The wife doesn’t acknowledge him at all. She moves things around on Bernice’s dresser top, throwing tissues and greeting cards into the trash without looking at them.
“She’ll be back. It doesn’t take long,” I say. “It never takes too long. Don’t y’all want something to drink? She’s got a refrigerator full of stuff.”
The wife speaks this time. “I don’t think so. We’ll get something when we get to the car.” She looks down at her watch.
“I’m gonna go get Mama. I’ll be right back,” the son says and takes off down the hall.
Alone with the wife, I can’t decide whether to stay or go back to my room. “Are y’all taking Bernice out?”
“We’re going to have lunch at the K&W, then come right back.

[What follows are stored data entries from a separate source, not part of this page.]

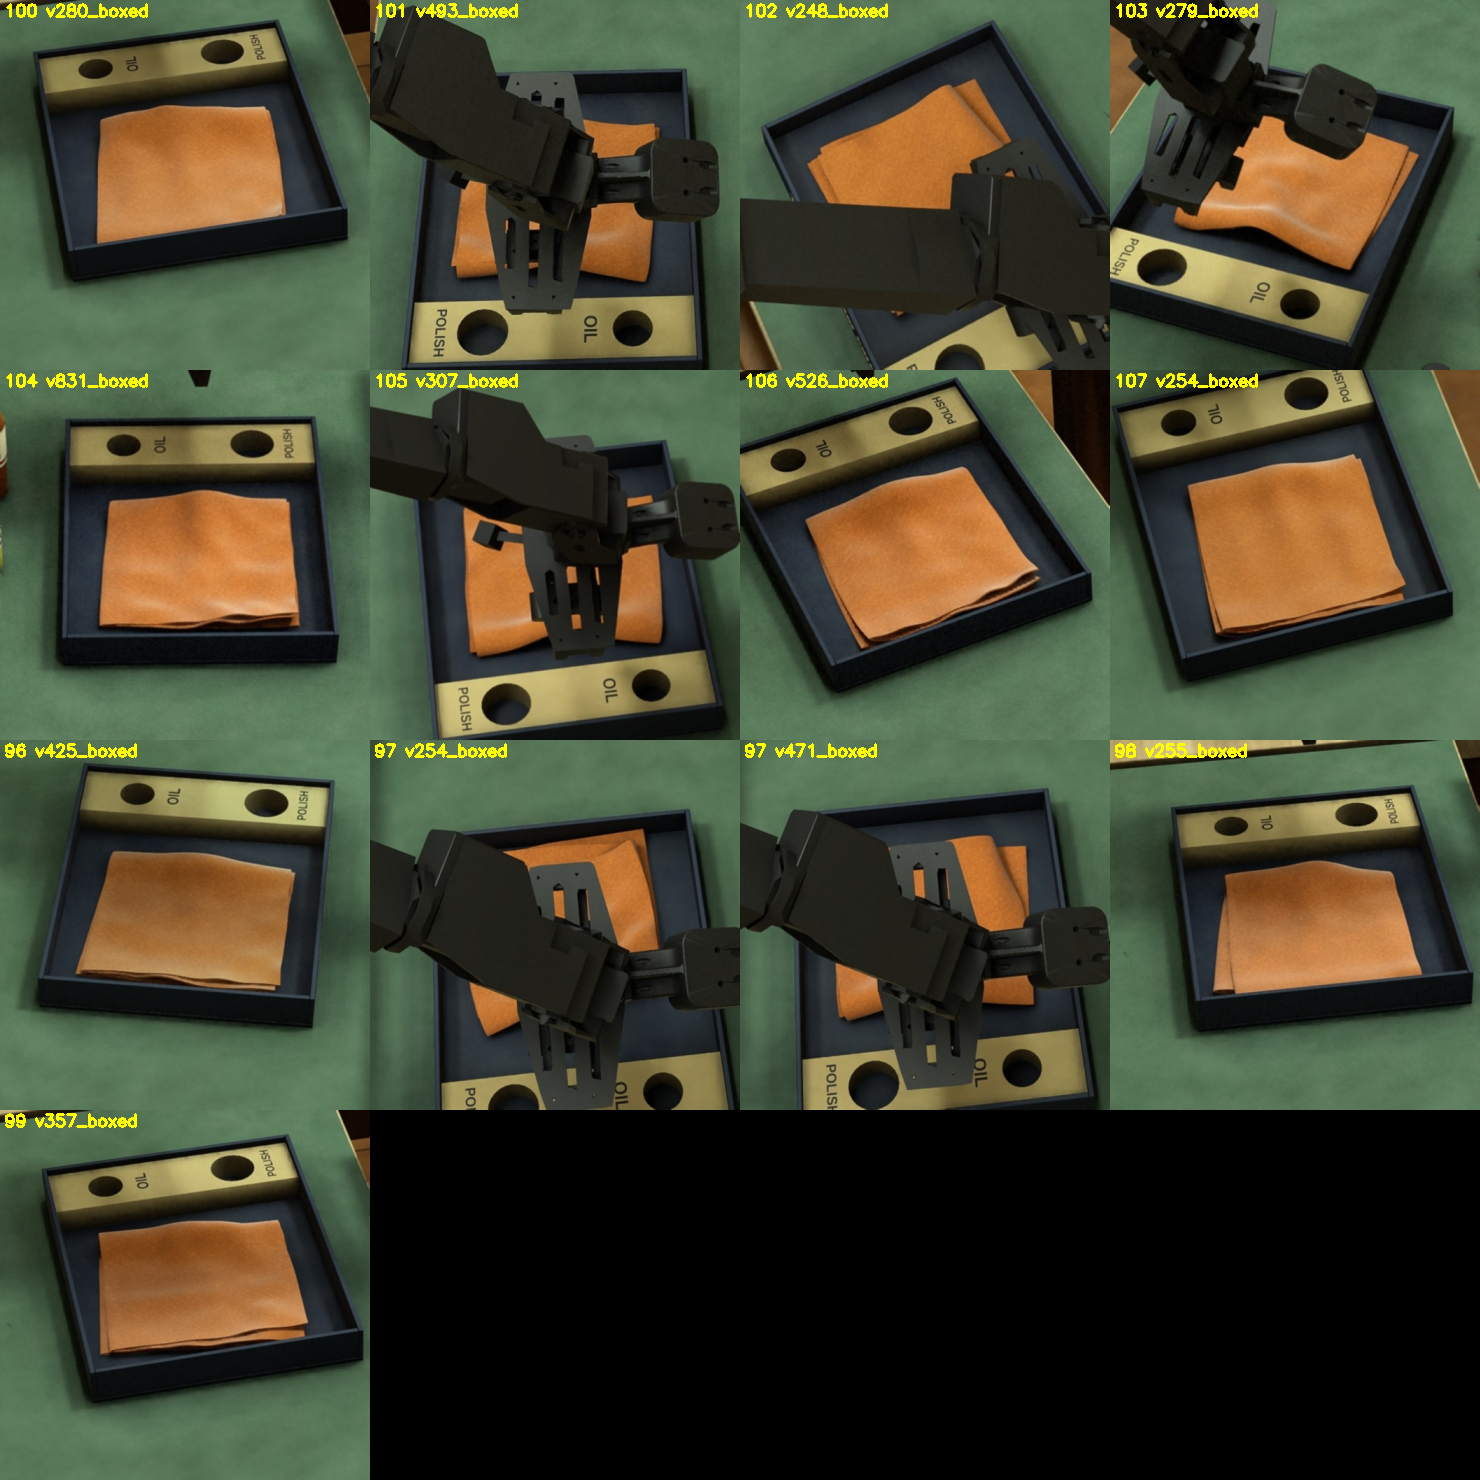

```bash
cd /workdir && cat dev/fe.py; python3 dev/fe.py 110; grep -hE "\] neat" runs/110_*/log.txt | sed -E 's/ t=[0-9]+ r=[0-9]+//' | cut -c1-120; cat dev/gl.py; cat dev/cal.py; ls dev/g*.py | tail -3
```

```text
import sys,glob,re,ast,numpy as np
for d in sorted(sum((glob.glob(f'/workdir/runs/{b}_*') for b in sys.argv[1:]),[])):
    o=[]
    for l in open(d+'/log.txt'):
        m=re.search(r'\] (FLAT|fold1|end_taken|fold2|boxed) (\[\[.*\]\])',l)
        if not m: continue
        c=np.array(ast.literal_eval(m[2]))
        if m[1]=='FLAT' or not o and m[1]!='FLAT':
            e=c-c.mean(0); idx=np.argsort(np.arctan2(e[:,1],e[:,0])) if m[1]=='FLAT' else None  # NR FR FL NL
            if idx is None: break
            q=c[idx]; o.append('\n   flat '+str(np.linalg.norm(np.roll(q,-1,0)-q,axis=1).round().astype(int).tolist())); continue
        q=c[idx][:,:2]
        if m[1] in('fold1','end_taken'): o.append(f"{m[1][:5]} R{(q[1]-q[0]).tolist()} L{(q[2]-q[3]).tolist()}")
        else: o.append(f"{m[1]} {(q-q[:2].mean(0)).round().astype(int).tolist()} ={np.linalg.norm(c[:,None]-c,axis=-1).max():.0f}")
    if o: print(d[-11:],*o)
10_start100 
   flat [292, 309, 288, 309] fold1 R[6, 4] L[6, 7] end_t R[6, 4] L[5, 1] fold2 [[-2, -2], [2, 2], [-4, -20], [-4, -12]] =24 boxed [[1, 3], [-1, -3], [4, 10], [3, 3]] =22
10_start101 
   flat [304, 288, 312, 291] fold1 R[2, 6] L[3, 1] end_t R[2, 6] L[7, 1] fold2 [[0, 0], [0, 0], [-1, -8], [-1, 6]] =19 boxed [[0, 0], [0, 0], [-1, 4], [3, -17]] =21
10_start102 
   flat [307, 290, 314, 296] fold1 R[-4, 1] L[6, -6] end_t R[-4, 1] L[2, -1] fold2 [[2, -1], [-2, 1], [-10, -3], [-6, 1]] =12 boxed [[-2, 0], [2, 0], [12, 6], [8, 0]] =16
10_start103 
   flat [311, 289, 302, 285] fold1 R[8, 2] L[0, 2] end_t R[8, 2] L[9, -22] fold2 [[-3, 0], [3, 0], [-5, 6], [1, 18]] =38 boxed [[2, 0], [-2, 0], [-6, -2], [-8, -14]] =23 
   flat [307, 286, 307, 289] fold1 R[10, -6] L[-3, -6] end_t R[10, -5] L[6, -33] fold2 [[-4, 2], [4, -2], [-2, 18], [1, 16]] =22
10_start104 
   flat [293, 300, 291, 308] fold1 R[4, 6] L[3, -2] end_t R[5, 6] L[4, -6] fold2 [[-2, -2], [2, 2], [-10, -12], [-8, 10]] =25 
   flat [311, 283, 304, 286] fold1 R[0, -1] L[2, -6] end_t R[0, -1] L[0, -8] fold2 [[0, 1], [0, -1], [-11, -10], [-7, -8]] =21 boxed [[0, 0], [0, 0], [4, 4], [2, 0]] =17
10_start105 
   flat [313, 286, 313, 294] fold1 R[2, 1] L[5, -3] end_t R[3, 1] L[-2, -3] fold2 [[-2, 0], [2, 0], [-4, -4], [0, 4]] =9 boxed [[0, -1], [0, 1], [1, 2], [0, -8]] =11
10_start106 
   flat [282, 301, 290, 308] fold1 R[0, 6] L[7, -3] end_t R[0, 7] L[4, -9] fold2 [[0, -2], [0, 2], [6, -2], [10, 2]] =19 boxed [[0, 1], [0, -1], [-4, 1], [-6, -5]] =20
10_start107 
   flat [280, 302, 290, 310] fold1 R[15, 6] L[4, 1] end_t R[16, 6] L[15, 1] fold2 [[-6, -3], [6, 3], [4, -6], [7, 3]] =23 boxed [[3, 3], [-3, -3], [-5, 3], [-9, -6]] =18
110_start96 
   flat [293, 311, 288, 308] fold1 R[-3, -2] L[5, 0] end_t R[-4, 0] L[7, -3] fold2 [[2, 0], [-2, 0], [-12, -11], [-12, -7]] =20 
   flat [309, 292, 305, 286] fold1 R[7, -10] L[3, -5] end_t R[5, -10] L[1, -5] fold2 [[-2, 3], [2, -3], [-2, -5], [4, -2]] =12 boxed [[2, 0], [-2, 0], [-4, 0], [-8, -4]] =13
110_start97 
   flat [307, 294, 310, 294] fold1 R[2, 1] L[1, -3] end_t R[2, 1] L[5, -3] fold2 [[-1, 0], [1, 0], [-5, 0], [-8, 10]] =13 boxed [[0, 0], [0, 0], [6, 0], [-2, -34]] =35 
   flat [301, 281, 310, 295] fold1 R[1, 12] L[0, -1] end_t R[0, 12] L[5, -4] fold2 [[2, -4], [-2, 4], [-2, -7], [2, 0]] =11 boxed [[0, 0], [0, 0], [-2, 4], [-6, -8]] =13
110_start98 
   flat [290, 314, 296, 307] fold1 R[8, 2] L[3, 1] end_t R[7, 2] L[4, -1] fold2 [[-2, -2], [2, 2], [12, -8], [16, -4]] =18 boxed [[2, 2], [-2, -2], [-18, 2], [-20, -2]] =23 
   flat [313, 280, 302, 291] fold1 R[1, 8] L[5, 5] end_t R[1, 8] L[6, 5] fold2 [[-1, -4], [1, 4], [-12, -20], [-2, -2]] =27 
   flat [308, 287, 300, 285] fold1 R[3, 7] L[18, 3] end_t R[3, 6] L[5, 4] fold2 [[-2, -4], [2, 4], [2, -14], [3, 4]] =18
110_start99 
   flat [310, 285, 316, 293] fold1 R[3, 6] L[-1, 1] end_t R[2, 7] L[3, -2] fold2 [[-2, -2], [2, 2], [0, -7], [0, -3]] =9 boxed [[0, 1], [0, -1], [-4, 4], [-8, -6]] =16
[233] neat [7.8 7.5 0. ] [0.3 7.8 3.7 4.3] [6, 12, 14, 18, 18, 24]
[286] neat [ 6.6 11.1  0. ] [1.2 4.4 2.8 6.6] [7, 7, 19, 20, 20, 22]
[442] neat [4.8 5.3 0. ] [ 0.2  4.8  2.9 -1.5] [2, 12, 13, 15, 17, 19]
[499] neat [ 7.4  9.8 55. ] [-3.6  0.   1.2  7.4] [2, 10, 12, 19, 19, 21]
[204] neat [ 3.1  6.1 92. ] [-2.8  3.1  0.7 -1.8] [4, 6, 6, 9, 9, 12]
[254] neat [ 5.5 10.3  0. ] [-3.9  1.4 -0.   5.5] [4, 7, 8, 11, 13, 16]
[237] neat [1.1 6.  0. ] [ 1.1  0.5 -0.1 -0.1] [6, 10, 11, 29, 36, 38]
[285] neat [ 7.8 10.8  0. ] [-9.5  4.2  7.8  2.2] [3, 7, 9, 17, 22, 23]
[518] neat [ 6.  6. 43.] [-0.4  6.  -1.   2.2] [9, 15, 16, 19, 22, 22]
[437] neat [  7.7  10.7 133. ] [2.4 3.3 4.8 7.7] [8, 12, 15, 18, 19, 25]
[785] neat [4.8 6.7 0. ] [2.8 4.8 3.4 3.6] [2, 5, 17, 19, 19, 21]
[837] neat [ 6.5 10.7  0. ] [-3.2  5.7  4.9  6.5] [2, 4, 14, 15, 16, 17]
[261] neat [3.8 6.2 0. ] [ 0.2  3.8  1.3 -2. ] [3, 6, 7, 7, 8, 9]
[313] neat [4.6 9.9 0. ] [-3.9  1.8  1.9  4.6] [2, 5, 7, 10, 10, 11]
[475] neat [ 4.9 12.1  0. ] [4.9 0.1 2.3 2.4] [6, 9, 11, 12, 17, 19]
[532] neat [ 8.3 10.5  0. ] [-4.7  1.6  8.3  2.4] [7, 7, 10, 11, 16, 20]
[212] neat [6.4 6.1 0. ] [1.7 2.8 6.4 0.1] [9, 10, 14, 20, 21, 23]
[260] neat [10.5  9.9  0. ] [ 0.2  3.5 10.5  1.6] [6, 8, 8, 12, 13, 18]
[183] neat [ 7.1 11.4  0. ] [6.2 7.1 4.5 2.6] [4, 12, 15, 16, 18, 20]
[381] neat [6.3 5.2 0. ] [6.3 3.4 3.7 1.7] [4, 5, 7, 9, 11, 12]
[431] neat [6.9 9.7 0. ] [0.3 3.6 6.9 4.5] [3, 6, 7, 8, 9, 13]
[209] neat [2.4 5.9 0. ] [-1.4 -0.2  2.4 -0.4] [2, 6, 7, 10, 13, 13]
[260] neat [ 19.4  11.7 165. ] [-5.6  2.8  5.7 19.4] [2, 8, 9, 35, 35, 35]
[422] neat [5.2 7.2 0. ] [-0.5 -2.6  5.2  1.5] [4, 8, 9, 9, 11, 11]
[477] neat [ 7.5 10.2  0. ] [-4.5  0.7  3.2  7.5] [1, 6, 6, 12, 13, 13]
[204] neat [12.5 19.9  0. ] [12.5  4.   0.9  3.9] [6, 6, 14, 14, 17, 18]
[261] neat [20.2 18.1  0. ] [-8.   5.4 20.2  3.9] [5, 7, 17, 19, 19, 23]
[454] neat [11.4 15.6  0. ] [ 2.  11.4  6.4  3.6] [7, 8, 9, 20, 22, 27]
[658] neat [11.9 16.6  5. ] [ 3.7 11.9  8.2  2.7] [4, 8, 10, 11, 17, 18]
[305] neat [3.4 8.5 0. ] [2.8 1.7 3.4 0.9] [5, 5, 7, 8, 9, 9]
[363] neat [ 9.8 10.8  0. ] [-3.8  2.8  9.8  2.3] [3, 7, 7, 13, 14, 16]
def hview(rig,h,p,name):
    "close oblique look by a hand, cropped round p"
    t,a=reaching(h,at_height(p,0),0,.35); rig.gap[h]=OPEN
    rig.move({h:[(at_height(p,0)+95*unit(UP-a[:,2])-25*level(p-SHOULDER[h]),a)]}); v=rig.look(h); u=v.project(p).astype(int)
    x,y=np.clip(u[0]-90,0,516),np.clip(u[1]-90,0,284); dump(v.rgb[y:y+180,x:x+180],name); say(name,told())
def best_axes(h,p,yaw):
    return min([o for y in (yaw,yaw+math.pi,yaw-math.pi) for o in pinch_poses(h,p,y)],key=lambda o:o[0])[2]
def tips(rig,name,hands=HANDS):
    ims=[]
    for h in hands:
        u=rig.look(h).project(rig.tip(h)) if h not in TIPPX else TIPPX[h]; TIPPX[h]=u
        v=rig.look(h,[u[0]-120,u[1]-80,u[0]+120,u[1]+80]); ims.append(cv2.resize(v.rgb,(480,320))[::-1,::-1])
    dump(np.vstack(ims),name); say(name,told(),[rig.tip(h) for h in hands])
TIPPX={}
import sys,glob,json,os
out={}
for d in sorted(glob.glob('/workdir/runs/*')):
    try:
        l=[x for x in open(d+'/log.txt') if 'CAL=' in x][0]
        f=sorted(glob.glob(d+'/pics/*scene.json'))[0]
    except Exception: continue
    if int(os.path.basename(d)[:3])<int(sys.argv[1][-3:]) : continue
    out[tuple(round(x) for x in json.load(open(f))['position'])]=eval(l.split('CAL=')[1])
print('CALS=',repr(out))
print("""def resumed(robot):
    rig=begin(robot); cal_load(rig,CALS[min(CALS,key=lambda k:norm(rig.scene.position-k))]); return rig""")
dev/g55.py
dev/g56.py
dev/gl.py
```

She never eats much anyway. I think the cafeteria’s better so she can take just what she wants and not waste.”
“My nurse Lorraine told me the new Chinese restaurant was good. Have you been?”
“We don’t like Chinese food. They use too much oil.”
“Well I sure wouldn’t want to get fat before the beauty contest.” I strike a pose with a hand on one hip. She is expressionless. “Oh I’m teasing. I think it’s wonderful that you young people are concerned about what you eat and your bodies and all. It’s healthy. You all will probably live a lot longer than us.”
The prospect of that does not seem to suit the wife very well, maybe because it’s not much fun thinking about living forever while standing in a place that always smells faintly like urine. She picks up a wilted potted hydrangea and throws it in the garbage.
“Bernice loves to show pictures of her grandchildren. How old are they now?” I ask.
“Three and five,” she says. “The oldest one just turned five.”
“I have always loved that age. They’re so curious. They’ll talk about anything in the world. A friend of mine who used to teach kindergarten said it was like teaching college.”
I think I might have broken the ice. She laughs. “Well I don’t know about that, but my Christine is curious all right. Both of them are.”
“Well I can’t wait to meet them sometime. Bernice said they might come today.”
“No, we decided we better let them stay home with the babysitter.”
“Is one of them sick?” I ask.
“No, no. They’re fine. I think sometimes they get depressed, you know, when they come here. They’re little. They don’t understand.”
“You mean about Bernice?”
“No. Yes. Well in general you know. It’s hard for them to see.”
“She’s their grandmother.” The wife arches an eyebrow at the tone of my voice, and I can tell I’ve overstepped a boundary. “I’m sorry honey, it’s none of my business.”
She turns away from me to the sink and rinses her hands. “They’re children. They love their grandmother, and she loves them. That’s all that matters.”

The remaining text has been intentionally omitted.